Teesta Deal: India holds out hope
India yesterday held out hopes of the Teesta river water-sharing deal with Bangladesh and said not being able to reach the agreement cannot yet be termed a “failure” of Prime Minister Narendra Modi government's four-year rule as it still had one more year in office.
Asked by reporters if the inability to sign the Teesta deal could not be considered a failure of the Modi government since the Indian PM had insisted in April last year that it would happen during his tenure, Indian External Affairs Minister Sushma Swaraj said, “Our government has completed four years in office and still has one year to left.
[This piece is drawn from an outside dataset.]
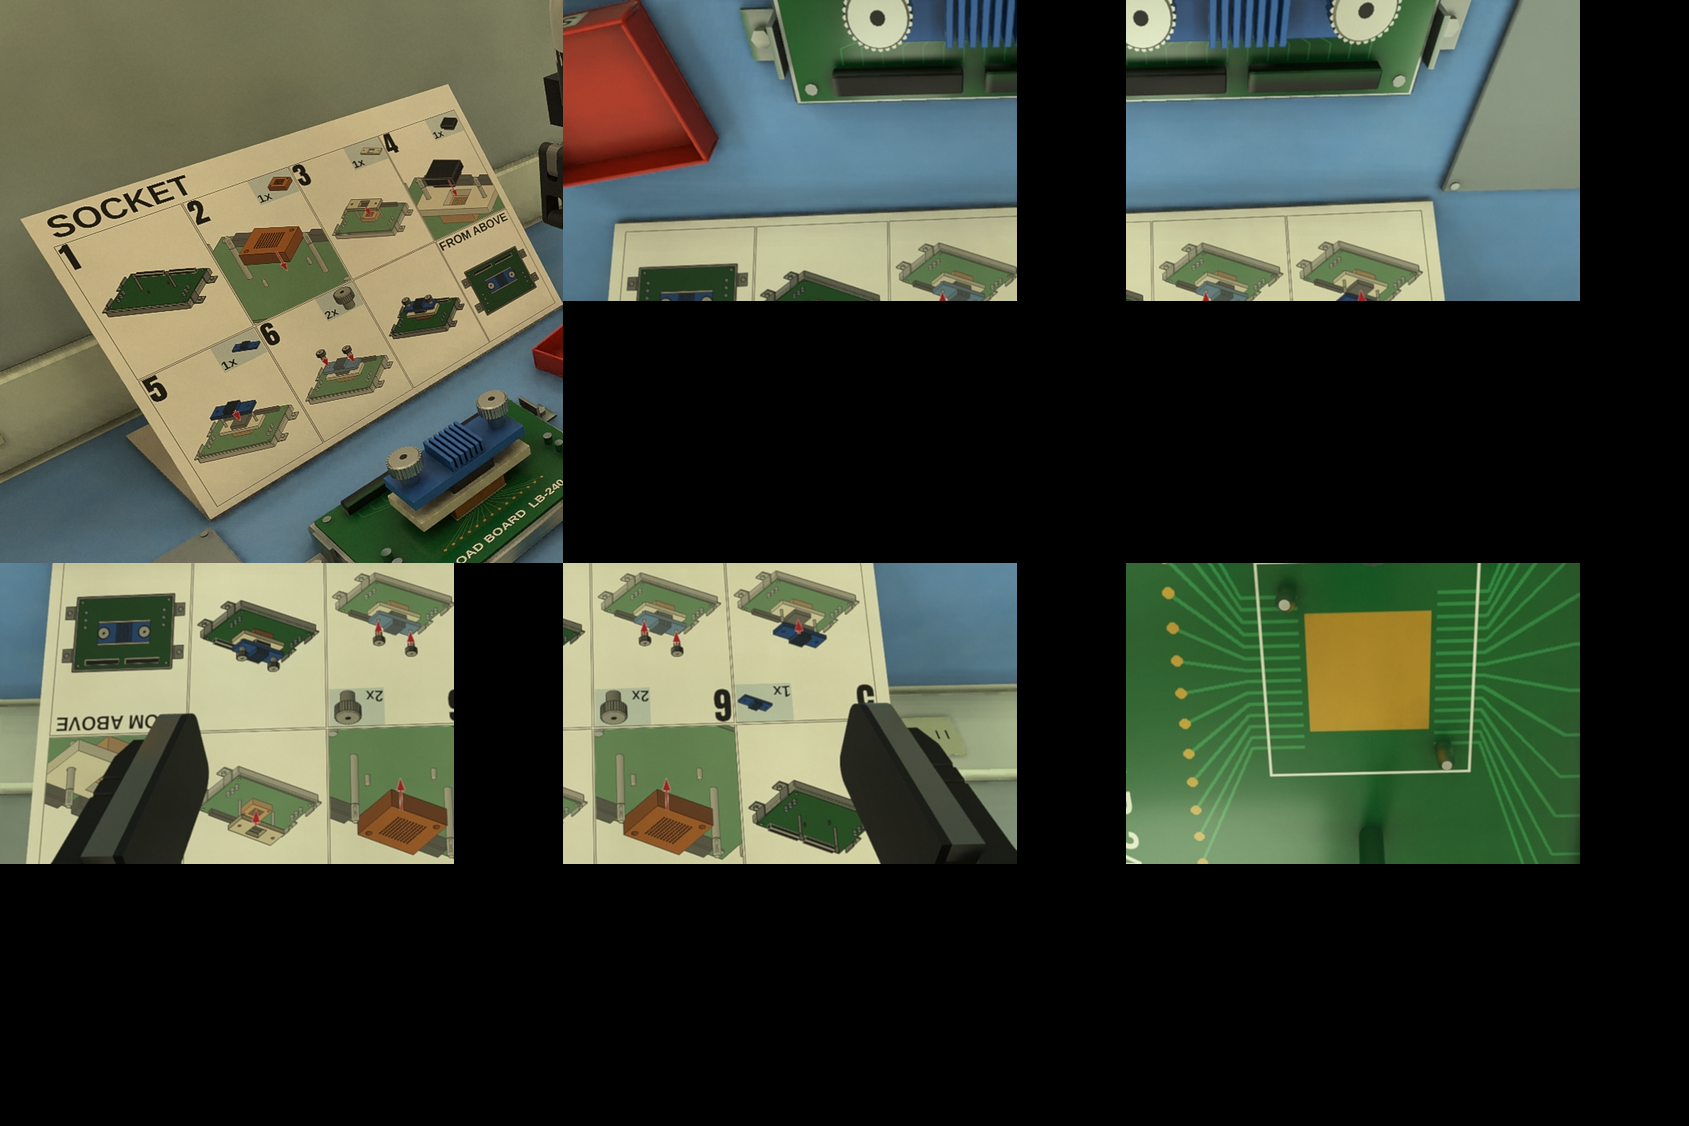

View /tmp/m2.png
So, not reaching the Teesta treaty cannot yet be called a failure of this government.”
Swaraj made the remarks while addressing a press conference here, listing the achievements of the Modi government in foreign policy in the last four years.
Asked about the Teesta issue figuring in Bangladesh Prime Minister Sheikh Hasina's talks with Modi and West Bengal Chief Minister Mamata Banerjee on May 25 and 26, Swaraj said Mamata in April last year had given an alternative proposal of supplying the waters of Torsa river, instead of Teesta, as West Bengal would suffer if Teesta water had to be shared.
Swaraj said hydrology experts were still studying the feasibility of Mamata's alternative proposal and were yet to submit a report on their findings.
She said the federal Indian government could not bypass the West Bengal government as it was the state which had to share the Teesta waters and had to weigh pros and cons of how much would be affected by the proposed deal.
“So, West Bengal and Chief Minister Mamata ji have a role to play in this, which the central government cannot overlook,” the external affairs minister remarked.
Mamata had vetoed the Teesta deal since September 2011 and had opted out of a trip with the then Indian PM Manmohan Singh to Dhaka to sign the treaty.
Mamata also repeatedly made it clear that she could not ignore the interests of the northern part of West Bengal while sharing Teesta water as it was the main lifeline in the northern region for irrigation, power generation and drinking. She argued that farmers in northern West Bengal would be severely affected if the Teesta's water flow decreased due to sharing as there were already a numbers of dams on the river.